IT業界でプロとして活躍するには何が必要か。ダメな“システム屋”にならないためにはどうするべきか。“システム屋”歴30年を自任する筆者が経験者の立場から、ダメな“システム屋”の行動様式を辛口で指摘しつつ、そこからの脱却法を分かりやすく解説する。(毎週月曜日更新、編集:日経情報ストラテジー

新年度の事業戦略会議において
ダメな“システム屋”の会話 ダメな事業戦略部長 「市場動向を見るに、いよいよ2011年は“クラウド”がお金を生む年になります」
専務 「ふむ。市場動向とは?詳しく説明してくれるかな」
ダメ部長 「昨年は新聞、雑誌、ウェブサイトにクラウドという文字が踊りました。

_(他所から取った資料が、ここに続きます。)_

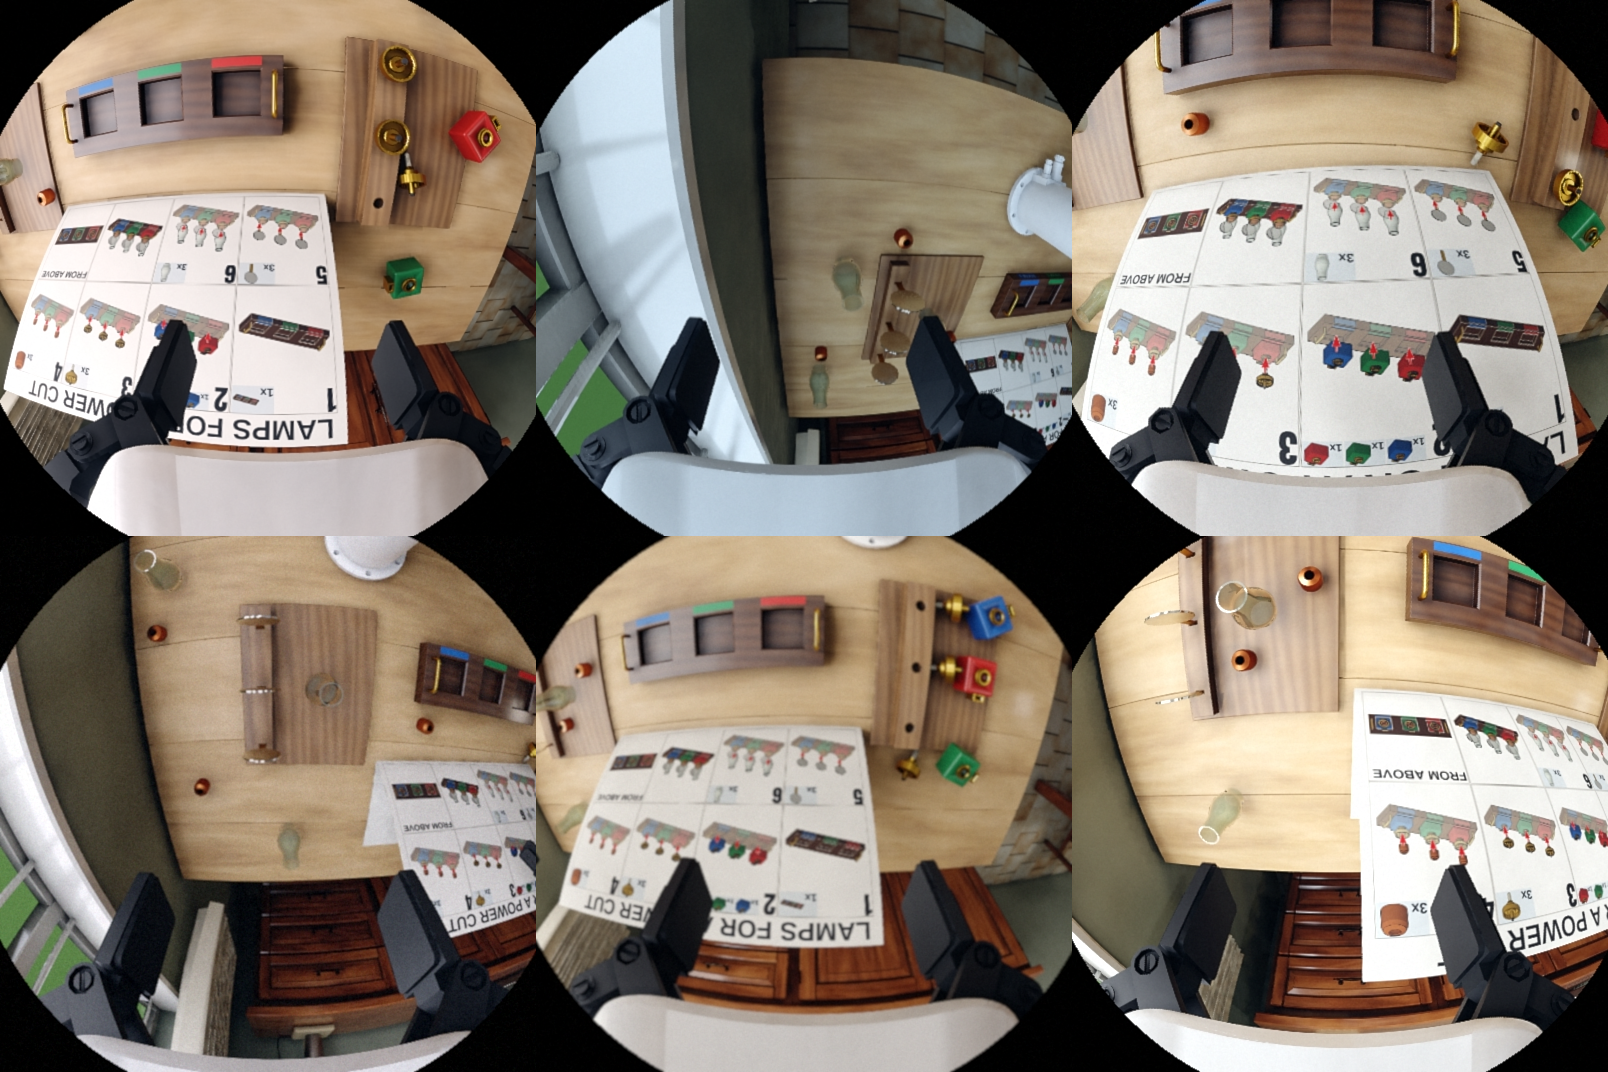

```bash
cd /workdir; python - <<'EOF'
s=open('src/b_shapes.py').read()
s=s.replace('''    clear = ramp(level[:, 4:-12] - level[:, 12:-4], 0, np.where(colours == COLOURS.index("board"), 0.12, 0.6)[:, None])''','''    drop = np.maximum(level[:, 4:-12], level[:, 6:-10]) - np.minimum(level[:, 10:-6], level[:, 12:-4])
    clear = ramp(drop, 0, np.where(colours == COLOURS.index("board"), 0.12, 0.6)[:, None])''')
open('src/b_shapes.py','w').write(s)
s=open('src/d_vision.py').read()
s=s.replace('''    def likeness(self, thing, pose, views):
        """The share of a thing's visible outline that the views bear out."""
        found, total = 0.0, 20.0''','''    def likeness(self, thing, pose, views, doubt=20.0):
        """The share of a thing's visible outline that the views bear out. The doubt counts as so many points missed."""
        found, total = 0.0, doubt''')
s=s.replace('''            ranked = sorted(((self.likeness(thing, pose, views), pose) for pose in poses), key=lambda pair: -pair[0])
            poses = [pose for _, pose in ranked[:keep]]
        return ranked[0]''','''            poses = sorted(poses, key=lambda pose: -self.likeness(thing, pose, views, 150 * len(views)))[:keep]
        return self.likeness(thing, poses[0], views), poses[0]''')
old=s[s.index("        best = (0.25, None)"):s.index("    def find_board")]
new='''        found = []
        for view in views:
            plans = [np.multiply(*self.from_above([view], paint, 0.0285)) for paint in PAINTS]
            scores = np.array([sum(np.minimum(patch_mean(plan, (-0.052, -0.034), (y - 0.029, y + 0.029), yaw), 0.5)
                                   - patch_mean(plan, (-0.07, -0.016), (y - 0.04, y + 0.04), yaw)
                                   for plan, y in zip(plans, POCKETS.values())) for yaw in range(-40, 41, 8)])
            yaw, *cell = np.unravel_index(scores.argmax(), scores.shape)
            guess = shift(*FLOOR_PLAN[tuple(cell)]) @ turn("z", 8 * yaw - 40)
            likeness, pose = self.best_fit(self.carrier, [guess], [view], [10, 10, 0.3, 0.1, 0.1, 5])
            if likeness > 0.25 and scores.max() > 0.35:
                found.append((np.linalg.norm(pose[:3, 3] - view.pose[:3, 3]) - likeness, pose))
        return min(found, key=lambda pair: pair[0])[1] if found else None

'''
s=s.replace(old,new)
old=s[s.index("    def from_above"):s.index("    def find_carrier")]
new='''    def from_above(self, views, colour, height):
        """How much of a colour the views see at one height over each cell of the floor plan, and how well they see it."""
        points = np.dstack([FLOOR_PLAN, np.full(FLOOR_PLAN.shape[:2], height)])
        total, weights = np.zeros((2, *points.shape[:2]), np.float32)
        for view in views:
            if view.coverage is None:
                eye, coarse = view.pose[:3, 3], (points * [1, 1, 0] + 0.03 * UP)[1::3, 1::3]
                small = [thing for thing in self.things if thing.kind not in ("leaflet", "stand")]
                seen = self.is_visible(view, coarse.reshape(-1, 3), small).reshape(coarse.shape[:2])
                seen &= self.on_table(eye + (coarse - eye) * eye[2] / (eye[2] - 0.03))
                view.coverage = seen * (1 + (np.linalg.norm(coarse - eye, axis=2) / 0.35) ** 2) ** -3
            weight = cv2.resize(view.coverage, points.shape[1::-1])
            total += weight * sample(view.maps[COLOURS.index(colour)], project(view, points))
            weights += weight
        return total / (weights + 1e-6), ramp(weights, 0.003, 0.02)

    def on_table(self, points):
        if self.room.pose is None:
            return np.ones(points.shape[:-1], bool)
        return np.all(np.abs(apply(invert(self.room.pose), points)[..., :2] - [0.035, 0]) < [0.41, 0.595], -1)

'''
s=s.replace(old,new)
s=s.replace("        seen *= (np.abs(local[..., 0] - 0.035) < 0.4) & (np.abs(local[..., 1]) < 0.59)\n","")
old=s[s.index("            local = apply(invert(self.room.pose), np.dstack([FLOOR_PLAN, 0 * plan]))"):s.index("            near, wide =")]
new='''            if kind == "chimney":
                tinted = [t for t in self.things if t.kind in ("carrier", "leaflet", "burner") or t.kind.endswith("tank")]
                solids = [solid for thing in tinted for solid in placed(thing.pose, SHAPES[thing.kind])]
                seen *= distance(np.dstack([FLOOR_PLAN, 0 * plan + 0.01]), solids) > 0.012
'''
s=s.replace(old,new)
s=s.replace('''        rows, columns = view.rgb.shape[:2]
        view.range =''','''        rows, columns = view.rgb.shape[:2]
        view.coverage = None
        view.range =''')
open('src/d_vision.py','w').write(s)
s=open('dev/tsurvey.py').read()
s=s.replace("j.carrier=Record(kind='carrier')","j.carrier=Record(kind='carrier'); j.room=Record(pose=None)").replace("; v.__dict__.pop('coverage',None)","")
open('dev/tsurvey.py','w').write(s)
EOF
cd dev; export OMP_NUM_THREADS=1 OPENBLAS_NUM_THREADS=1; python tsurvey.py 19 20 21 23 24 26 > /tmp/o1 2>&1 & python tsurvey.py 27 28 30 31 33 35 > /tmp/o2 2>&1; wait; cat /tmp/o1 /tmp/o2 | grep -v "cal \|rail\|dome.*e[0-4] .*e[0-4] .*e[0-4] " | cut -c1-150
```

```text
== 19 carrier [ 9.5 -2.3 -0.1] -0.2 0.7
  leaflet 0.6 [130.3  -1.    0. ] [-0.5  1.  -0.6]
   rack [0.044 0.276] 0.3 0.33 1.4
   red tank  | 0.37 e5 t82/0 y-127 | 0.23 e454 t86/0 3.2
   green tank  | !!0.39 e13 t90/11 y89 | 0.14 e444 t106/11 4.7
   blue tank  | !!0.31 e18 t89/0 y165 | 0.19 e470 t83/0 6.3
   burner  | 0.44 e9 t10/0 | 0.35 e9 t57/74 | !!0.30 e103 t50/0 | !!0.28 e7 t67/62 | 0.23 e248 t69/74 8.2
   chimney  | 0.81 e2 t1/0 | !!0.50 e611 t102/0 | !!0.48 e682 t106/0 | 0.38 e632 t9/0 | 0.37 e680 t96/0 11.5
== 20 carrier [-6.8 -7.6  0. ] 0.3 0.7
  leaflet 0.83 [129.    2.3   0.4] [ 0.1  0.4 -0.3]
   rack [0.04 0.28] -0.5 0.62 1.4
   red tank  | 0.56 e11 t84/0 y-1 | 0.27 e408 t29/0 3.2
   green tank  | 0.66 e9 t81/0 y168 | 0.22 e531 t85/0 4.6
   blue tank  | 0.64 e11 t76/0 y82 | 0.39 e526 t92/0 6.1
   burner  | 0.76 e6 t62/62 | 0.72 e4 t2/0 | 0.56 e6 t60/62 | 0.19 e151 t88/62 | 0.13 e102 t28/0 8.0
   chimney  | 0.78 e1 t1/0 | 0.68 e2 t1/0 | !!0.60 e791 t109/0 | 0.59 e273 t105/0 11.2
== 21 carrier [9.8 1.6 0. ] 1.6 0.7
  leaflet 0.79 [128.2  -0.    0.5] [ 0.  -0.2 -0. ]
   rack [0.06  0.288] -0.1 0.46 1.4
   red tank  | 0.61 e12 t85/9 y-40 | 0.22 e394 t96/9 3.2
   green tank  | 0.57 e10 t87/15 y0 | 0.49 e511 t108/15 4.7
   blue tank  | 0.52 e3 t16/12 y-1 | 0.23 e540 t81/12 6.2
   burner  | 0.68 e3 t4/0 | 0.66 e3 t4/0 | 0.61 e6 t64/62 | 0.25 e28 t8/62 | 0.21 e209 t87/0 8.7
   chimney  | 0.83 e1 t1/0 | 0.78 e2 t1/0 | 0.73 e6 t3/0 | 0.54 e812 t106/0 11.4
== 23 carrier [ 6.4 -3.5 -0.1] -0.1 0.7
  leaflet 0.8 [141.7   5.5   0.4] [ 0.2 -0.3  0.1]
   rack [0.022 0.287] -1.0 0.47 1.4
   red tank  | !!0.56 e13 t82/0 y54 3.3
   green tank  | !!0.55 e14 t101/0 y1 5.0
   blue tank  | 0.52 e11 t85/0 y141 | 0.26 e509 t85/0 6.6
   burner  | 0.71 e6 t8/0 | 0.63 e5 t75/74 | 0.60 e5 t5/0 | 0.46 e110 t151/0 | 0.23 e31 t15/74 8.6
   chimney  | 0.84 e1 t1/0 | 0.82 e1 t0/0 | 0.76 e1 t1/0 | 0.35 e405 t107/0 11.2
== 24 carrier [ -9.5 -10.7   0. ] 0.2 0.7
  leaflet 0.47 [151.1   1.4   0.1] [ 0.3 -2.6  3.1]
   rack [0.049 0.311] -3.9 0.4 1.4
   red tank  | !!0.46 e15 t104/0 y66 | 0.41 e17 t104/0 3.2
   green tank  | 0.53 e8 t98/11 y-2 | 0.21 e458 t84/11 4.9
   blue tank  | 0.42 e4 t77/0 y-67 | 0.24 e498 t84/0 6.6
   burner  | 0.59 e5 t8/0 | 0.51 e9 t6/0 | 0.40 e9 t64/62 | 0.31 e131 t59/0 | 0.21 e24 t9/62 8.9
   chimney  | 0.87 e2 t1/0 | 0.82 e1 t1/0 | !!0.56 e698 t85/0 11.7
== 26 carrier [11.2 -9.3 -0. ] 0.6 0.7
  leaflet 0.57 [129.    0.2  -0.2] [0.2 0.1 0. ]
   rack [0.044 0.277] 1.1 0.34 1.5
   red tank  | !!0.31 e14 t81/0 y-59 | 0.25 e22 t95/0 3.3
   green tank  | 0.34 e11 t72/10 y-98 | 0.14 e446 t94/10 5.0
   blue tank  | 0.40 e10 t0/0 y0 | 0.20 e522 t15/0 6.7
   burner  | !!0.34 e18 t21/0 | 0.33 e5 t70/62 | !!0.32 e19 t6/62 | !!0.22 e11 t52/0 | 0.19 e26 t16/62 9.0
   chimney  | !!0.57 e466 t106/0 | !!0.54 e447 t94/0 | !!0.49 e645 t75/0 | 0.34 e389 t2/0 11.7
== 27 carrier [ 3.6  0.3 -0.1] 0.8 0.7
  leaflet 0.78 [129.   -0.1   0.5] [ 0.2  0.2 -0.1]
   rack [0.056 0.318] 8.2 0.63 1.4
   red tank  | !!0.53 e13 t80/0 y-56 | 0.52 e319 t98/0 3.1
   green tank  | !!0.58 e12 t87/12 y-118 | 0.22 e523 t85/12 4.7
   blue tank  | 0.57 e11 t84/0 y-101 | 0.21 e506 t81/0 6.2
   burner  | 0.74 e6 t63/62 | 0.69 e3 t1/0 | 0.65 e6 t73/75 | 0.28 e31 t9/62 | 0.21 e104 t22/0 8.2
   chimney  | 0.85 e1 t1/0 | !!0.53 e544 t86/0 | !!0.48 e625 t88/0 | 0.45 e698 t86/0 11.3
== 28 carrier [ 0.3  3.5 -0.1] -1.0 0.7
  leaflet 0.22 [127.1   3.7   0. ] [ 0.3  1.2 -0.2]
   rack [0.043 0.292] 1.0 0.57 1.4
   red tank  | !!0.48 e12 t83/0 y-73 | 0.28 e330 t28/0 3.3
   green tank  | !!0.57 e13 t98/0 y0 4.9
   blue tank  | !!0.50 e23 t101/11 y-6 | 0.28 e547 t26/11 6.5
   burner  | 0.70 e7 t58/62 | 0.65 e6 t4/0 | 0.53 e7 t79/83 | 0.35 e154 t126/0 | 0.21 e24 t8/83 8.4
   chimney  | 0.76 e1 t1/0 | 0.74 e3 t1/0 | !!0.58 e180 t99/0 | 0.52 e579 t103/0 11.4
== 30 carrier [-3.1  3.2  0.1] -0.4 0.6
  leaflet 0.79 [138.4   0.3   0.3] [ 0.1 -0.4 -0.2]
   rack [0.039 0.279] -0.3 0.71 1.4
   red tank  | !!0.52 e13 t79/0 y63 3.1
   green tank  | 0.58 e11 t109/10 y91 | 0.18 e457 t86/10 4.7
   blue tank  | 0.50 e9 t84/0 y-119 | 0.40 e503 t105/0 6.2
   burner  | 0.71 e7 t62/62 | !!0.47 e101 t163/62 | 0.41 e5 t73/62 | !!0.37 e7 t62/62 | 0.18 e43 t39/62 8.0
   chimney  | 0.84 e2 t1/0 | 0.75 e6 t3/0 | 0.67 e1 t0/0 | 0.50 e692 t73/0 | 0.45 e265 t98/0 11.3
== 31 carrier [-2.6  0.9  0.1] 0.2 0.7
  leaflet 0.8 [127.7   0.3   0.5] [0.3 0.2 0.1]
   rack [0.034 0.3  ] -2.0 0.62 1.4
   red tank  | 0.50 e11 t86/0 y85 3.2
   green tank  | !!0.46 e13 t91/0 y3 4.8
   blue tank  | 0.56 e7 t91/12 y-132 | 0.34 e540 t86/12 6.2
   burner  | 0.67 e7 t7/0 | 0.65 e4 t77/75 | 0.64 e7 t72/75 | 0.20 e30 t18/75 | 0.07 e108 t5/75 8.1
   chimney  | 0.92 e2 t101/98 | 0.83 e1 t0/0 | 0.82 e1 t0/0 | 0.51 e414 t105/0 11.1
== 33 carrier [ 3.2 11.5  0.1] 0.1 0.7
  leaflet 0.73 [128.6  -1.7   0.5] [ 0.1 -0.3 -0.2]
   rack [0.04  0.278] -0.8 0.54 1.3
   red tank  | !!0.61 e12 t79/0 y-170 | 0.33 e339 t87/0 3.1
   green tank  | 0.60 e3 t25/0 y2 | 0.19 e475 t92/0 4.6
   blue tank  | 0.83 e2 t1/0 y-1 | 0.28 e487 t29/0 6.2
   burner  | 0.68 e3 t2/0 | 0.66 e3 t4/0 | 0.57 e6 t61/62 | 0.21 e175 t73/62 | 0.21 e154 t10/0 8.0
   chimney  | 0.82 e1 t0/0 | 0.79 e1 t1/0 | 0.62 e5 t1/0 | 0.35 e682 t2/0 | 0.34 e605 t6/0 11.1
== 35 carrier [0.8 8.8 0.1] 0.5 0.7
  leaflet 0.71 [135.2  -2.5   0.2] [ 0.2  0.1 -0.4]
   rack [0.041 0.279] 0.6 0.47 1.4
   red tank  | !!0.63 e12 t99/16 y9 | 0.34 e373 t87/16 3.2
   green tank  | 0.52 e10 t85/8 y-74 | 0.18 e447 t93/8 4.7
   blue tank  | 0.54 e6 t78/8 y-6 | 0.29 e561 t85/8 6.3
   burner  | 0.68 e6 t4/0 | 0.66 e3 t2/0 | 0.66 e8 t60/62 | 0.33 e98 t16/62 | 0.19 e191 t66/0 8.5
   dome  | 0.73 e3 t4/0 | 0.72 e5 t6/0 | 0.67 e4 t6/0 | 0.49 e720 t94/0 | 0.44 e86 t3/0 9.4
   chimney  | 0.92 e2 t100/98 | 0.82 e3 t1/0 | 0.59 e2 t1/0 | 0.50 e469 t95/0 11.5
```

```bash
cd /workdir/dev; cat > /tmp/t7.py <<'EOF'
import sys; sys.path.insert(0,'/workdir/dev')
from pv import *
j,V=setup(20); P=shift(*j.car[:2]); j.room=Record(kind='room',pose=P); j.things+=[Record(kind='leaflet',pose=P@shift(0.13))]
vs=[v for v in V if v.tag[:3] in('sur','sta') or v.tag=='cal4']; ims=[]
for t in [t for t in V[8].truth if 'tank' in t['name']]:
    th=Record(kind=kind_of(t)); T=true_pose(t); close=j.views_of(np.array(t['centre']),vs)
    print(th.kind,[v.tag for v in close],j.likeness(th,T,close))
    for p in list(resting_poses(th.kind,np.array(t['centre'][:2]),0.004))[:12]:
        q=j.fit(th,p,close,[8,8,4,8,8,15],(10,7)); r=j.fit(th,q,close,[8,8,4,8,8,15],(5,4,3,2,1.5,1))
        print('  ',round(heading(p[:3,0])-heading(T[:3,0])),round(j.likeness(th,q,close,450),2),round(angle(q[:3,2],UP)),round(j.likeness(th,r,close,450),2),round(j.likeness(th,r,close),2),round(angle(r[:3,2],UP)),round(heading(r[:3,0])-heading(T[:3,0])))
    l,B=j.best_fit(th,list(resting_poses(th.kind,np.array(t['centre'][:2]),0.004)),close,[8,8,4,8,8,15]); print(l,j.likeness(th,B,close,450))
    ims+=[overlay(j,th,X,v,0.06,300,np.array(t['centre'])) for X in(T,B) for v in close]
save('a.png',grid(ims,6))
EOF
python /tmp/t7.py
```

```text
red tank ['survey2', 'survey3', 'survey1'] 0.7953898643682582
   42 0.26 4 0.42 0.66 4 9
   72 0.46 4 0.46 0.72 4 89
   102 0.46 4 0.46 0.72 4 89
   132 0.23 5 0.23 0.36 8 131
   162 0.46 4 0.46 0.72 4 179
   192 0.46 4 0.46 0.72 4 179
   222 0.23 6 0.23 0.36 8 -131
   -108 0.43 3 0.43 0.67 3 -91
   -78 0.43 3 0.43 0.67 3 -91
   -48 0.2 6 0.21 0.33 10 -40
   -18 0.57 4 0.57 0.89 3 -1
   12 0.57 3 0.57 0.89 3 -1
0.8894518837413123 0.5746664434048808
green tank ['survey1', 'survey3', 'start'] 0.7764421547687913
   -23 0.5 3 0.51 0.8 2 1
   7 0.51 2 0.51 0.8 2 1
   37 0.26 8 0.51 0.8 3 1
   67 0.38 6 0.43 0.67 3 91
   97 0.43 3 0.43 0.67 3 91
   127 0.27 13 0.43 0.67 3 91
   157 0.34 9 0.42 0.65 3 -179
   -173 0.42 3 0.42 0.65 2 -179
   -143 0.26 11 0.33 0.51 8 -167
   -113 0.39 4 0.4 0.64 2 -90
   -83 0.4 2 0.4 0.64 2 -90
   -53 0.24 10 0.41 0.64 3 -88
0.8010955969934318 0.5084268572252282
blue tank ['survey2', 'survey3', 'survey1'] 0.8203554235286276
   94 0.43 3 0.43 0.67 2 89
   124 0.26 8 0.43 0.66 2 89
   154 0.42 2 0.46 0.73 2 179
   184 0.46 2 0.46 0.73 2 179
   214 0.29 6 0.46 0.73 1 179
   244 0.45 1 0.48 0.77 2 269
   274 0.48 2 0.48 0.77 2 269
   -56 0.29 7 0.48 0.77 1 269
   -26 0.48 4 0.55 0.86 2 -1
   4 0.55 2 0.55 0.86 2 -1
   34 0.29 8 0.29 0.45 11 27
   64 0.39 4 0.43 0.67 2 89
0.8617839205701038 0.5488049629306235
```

当社顧客からの問い合わせも相当数に上っています。同業のITベンダーはA社がクラウド体制を70名に、B社は100名以上と聞きました」
専務 「なるほど。で、当社の戦略は?」
ダメ部長 「はい。戦略とは他社と違うことを考えるべし、という専務の教えに従い、第1にコンピュータセンターに空きがある3階を『クラウド・フロア』と命名し、第2にインフラ部隊の半分を『クラウド部隊』と呼び替え、コンサルティング部門のメニューに『クラウド専門コンサルティング』と明記します」
専務 「それで?」
ダメ部長 「営業全員に『クラウドパンフ』を配らせ、問い合わせにはコンサルタントが訪問し、海外事情を説明しながら、何が何でもクラウドを売り込むというものです」
専務 「で、それのどこが戦略なのかな?」
ダメ部長 「クラウド・フロアという呼び方は世界でも当社だけでしょう。まあ、端的に言えば、派手にやる、ということです」
専務 「他社との違いは派手だということ?」
ダメ部長 「ええ、超派手にやります!」
専務 「・・・(ダメだこりゃ)・・・」

ダメな理由:何も考えていないに等しい

 新年明けましておめでとうございます。今年もよろしくお願いします。

 さて、2010年最後の回(第16回)では、ダメなプロジェクトマネジャー(プロマネ)について述べました。

 新年には、経営陣や幹部が事業戦略を語る機会が多くなると思います。そこで、2011年最初の今回は、ITベンダーやシステムインテグレーターといった“システム屋”の事業戦略について触れたいと思います。

 日本のITベンダーの多くは、1970年代に始まった「産業の情報化」を起点として、常に豊富な需要に恵まれました。目の前の顧客の要望に対応するだけで、継続的な成長を実現できました。この長きにわたった成功体験が“戦略欠乏症候群”とでも呼びたくなるような現状を招いたのです。

 昨年(2010年)は、私自身が多くのITベンダー幹部が「“クラウド”と言っておけ」とか「既に“クラウド”をやっていますと言えばいいんだ」といった発言をしている姿を目の当たりにしました。

 上の会議風景にあるように、他社と違うことを考えるのが戦略です。他社が騒いでいるから自分たちも騒ぐ、あるいはもっと派手に騒ぐといったレベルを戦略とは呼びません。

 従業員100名以上のITベンダーのウェブサイトを見ればどこでも「システム・インテグレーション」「ソリューション」「コンサルティング」と書いてあります。そこに「クラウドコンピューティング」と書き足すだけで何が変わるというのでしょうか。